Des médias iraniens identifiés au régime de Téhéran ont publié aujourd’hui (vendredi) des images qui, selon eux, montrent des appareils volants des États-Unis et d’Israël abattus grâce au nouveau système de défense aérienne des forces aérospatiales des Gardiens de la révolution. Les images ont notamment été diffusées par l’agence de presse Mizan, identifiée au système judiciaire iranien, mais aucun détail supplémentaire n’a été communiqué et aucune vérification indépendante des affirmations n’a été publiée à ce stade. Ni les autorités américaines ni les autorités israéliennes n’ont réagi officiellement à ces allégations.

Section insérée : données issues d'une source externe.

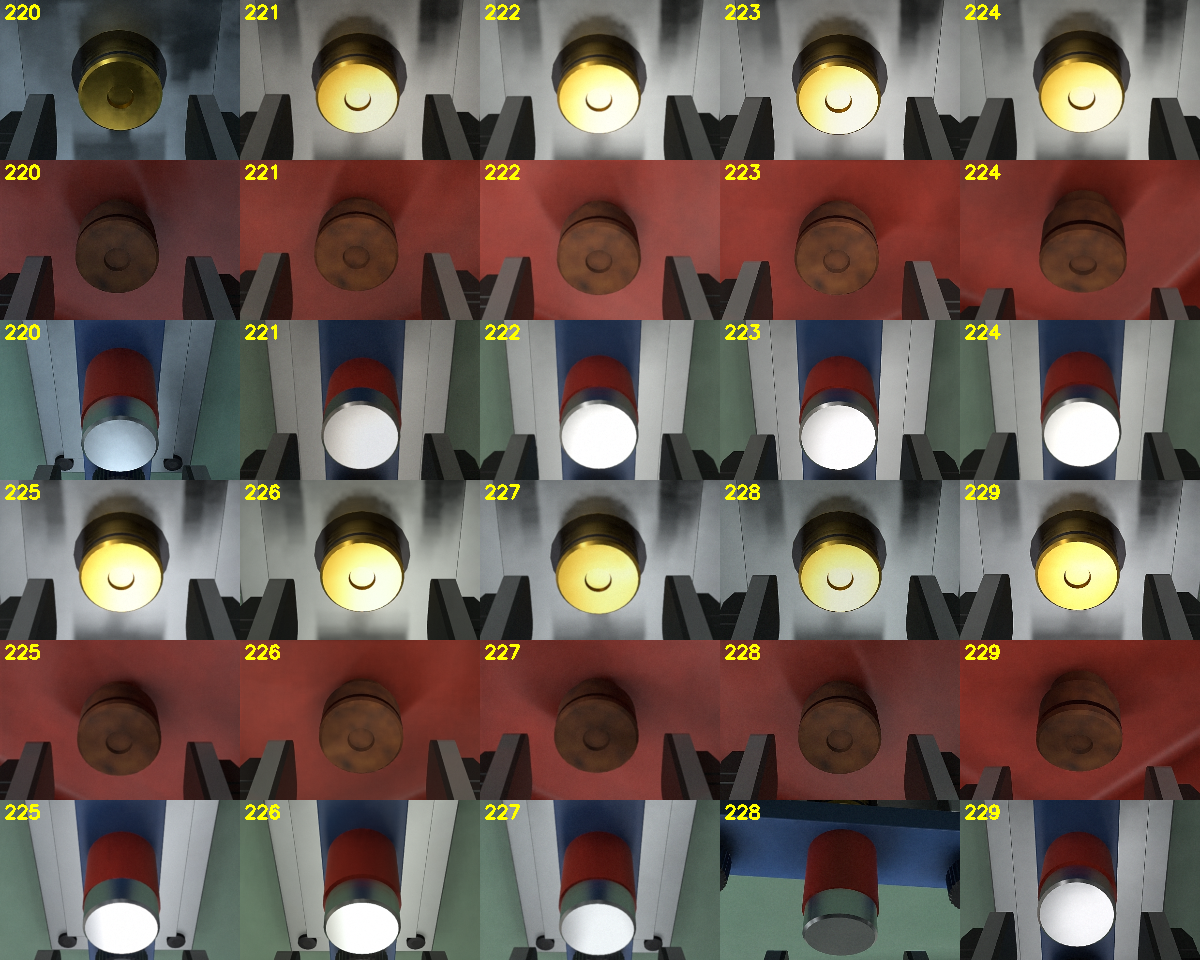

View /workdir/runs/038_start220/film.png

Ce type d’annonce n’est pas inédit de la part de Téhéran. Depuis le début du conflit ouvert entre l’Iran d’un côté, et les États-Unis et Israël de l’autre, fin février 2026, les médias officiels iraniens ont revendiqué à de multiples reprises la destruction de drones américains et israéliens, sans que ces affirmations soient toujours vérifiables de manière indépendante. Des sources open source avaient notamment mis en doute par le passé certaines de ces revendications, suggérant que des débris présentés comme appartenant à des drones américains correspondaient en réalité à des appareils d’autres origines.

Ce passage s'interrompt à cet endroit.